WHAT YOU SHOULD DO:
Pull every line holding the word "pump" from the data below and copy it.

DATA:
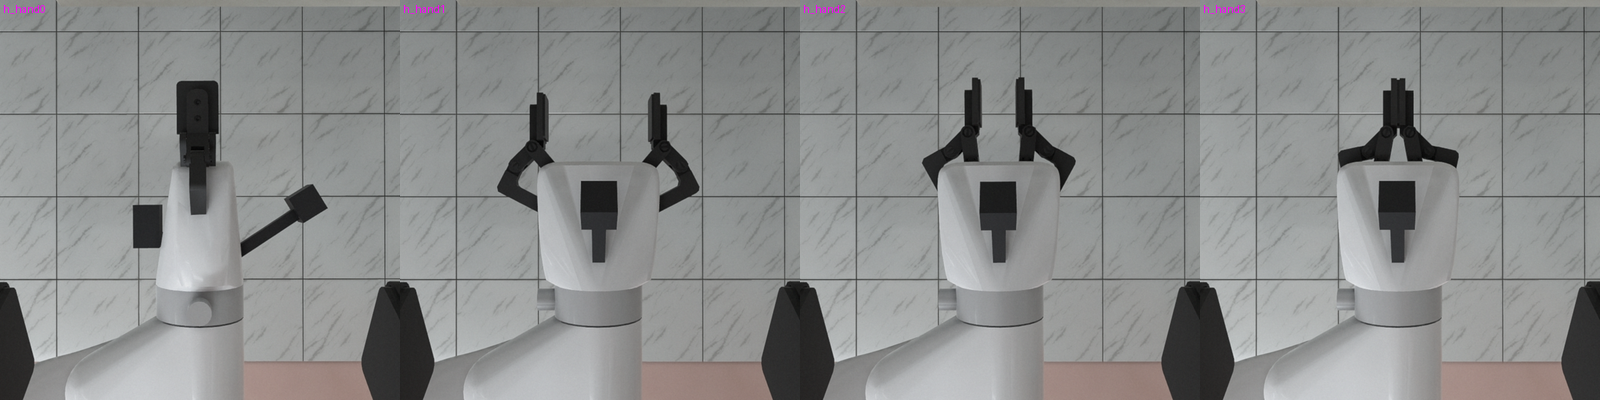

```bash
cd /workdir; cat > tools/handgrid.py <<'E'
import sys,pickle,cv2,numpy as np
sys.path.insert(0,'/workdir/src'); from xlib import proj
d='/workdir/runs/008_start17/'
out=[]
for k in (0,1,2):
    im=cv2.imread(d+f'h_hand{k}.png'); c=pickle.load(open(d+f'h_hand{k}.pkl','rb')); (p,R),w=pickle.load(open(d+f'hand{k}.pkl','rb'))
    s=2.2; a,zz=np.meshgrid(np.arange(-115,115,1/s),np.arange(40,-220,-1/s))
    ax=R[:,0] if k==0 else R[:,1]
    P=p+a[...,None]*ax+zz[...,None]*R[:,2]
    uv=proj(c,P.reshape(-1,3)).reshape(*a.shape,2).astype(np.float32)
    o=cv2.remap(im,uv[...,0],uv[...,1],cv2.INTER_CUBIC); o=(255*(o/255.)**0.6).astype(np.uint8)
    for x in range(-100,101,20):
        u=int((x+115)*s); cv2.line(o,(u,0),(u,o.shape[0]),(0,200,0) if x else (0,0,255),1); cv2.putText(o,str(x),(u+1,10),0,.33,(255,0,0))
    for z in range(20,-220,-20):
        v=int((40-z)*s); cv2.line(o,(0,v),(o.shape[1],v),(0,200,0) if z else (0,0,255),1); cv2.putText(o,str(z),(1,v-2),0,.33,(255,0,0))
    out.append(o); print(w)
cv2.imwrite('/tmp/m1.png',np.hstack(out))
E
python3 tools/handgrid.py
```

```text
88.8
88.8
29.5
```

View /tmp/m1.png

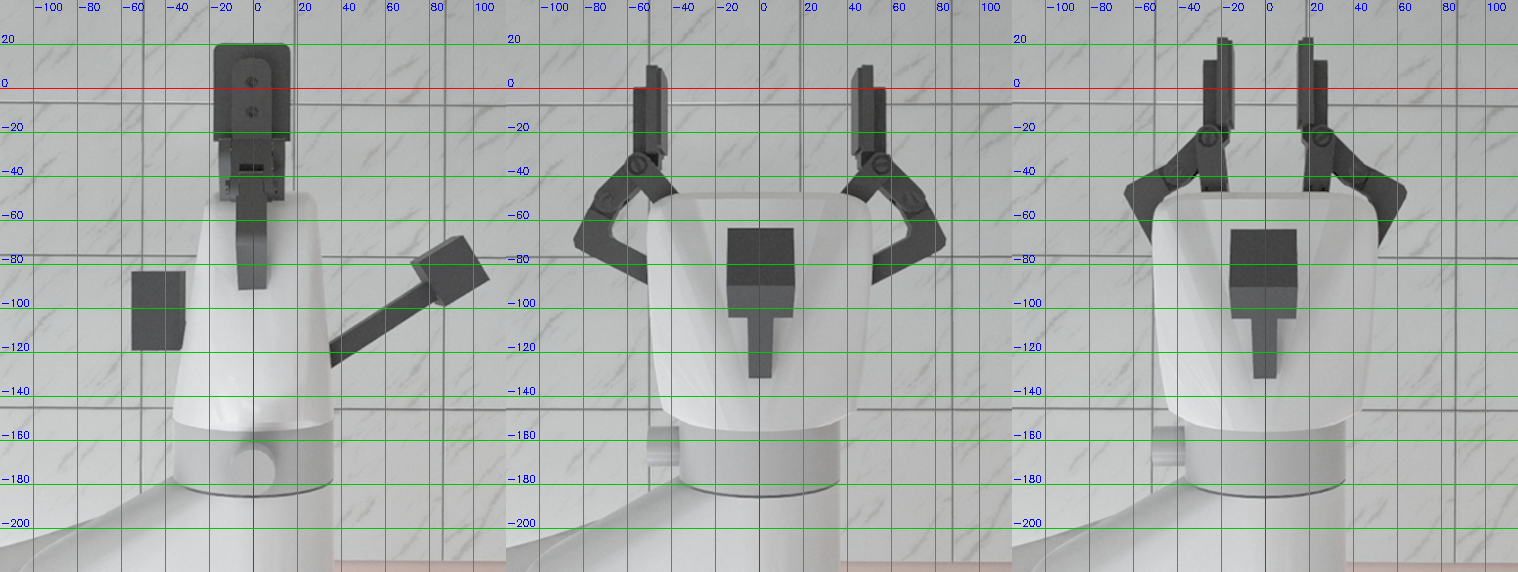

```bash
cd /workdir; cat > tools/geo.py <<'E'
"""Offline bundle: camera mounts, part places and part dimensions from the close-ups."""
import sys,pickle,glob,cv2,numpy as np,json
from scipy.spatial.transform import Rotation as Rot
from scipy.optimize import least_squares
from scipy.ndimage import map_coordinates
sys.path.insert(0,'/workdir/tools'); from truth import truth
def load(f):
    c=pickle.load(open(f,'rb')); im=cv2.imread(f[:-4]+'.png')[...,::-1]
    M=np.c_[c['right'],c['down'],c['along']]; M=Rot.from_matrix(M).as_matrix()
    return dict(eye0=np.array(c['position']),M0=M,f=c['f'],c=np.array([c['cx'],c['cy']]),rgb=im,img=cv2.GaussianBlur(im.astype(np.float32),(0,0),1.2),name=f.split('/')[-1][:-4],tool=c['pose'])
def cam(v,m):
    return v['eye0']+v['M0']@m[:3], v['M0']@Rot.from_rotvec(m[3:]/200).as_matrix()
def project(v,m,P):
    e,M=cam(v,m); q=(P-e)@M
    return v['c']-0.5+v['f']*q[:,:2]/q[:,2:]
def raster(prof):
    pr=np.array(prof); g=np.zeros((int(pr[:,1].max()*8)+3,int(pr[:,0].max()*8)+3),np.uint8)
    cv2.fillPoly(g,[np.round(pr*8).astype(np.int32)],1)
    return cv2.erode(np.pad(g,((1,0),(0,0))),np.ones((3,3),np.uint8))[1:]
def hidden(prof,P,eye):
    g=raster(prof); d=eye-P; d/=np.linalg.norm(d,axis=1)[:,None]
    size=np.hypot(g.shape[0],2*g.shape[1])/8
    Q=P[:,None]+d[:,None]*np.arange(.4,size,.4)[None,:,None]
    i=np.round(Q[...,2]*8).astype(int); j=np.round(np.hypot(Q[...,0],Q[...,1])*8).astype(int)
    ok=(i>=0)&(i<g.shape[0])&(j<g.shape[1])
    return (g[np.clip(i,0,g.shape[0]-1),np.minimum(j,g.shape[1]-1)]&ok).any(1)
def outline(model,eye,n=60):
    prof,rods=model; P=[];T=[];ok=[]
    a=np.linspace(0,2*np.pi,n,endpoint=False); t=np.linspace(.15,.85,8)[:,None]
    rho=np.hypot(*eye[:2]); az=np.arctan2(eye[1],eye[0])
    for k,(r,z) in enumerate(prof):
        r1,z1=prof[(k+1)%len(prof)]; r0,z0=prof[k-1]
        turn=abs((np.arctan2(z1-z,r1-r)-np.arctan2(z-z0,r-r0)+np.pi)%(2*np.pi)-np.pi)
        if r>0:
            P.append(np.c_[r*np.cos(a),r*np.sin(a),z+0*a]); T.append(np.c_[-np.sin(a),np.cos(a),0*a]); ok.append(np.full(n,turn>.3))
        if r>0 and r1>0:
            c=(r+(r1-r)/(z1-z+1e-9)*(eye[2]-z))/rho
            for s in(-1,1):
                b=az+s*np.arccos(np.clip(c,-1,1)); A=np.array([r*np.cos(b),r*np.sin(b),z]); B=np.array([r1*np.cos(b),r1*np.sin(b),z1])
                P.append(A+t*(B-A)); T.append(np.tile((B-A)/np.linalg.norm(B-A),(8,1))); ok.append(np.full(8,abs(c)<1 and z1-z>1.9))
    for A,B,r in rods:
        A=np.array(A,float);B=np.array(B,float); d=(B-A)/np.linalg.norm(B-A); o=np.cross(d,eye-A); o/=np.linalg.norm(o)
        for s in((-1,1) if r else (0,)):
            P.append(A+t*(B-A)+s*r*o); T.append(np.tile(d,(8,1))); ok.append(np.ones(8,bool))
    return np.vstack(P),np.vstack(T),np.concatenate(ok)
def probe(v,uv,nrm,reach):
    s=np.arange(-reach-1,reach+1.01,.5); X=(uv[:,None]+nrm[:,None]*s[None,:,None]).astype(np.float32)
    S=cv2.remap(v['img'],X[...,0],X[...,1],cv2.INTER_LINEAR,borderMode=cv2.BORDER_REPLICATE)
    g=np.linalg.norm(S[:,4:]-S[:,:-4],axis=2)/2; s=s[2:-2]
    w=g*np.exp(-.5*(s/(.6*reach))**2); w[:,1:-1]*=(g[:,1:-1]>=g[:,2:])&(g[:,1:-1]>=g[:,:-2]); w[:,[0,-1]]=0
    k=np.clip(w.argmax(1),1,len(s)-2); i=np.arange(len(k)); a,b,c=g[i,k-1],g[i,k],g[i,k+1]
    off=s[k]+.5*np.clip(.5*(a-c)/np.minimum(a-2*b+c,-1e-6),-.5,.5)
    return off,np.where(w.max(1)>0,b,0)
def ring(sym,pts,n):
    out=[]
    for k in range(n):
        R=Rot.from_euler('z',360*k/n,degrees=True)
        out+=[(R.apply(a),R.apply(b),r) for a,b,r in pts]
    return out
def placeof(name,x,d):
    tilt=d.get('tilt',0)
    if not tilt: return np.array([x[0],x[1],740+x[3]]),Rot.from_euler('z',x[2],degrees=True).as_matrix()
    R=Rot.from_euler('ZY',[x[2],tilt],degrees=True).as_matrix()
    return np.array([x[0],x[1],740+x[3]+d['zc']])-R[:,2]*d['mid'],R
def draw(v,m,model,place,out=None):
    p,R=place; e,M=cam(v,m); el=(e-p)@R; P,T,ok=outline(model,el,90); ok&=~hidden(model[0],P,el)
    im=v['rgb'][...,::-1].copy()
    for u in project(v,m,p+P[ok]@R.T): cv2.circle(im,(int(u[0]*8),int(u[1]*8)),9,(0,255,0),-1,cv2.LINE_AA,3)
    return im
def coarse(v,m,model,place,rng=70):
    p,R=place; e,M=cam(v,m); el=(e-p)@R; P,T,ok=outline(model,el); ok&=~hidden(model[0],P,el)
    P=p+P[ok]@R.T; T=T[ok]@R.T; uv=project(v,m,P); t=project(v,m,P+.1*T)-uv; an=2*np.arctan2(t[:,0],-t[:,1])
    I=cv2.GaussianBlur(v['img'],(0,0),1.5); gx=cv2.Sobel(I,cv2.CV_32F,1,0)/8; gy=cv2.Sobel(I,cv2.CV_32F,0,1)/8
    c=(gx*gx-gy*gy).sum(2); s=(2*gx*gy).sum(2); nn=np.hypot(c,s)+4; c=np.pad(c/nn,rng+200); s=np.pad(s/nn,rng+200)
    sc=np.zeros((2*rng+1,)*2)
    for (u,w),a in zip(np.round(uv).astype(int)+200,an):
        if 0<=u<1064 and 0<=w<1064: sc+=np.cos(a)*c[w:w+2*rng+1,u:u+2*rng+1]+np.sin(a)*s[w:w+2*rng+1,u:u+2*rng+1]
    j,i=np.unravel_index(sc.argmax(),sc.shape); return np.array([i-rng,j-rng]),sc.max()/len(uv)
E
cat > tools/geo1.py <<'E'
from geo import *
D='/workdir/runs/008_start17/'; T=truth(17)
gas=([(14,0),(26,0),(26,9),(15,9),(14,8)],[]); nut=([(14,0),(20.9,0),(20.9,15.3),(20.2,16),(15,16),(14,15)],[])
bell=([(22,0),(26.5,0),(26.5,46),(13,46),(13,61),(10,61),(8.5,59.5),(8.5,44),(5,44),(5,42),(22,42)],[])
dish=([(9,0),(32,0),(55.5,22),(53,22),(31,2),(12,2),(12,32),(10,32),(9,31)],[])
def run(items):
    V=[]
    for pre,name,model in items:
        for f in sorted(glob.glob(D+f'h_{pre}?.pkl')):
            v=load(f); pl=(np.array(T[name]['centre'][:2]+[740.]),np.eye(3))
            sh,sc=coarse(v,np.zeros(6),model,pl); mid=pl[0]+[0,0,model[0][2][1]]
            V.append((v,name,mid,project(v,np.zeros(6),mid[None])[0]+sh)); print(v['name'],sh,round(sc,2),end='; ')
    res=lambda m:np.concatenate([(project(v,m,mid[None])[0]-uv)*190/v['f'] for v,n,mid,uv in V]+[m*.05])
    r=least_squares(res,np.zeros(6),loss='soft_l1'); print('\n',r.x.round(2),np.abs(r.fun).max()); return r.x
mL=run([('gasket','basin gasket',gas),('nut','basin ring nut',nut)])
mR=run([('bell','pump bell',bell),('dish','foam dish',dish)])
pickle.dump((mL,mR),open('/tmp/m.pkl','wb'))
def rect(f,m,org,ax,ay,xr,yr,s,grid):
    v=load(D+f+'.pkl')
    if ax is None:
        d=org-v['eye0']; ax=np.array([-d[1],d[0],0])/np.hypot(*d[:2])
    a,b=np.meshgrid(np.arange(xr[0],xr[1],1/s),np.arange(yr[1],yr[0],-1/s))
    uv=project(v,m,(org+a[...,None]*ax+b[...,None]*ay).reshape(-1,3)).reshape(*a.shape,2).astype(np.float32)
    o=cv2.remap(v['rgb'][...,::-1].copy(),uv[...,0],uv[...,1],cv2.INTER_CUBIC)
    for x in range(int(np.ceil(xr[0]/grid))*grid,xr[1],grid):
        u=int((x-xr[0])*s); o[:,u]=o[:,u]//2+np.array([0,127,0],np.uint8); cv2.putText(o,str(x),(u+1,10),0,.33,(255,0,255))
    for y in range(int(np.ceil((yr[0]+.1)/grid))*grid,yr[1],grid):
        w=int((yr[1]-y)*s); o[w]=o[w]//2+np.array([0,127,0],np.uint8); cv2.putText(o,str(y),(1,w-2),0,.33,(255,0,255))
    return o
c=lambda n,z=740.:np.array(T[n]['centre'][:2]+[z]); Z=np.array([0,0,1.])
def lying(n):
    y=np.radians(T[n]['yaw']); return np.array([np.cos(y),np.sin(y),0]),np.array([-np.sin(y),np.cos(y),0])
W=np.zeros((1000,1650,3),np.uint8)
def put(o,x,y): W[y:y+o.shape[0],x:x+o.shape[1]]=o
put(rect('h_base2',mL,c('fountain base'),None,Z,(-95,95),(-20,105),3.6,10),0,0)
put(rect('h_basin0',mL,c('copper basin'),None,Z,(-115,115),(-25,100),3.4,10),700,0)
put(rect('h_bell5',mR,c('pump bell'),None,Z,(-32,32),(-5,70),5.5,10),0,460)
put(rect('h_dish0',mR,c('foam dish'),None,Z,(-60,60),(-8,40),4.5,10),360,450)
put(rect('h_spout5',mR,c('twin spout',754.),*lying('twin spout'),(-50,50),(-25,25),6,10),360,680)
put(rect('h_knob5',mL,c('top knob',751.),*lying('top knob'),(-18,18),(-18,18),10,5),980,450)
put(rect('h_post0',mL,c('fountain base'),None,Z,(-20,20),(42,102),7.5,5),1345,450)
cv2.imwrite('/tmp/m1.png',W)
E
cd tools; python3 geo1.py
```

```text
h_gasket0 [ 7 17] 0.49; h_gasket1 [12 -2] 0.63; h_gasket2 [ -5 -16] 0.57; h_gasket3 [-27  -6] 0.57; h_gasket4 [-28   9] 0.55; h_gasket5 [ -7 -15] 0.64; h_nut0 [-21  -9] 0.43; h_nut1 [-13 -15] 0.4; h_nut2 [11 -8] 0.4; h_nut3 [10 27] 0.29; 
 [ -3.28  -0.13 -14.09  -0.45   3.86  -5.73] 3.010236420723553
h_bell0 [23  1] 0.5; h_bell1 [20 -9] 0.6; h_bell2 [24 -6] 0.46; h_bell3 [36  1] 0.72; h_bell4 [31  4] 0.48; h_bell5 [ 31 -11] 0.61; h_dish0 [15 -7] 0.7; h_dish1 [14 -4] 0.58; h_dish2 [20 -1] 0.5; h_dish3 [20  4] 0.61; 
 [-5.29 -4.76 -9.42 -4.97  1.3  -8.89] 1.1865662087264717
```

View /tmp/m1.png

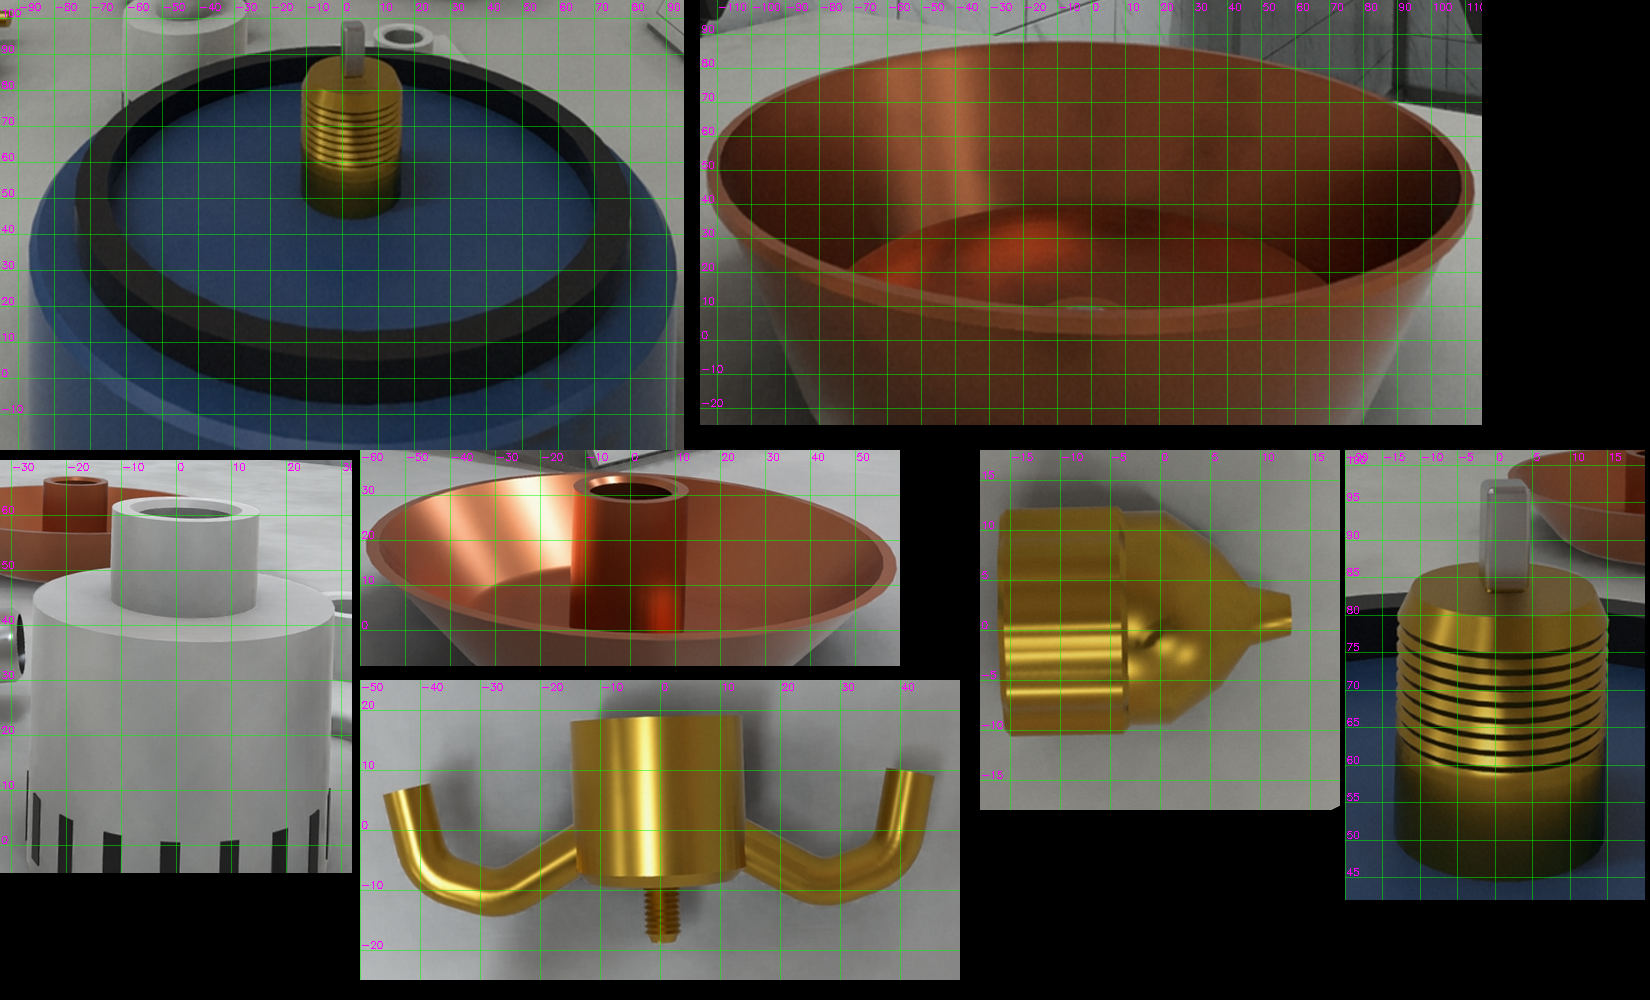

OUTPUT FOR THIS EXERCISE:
mR=run([('bell','pump bell',bell),('dish','foam dish',dish)])
put(rect('h_bell5',mR,c('pump bell'),None,Z,(-32,32),(-5,70),5.5,10),0,460)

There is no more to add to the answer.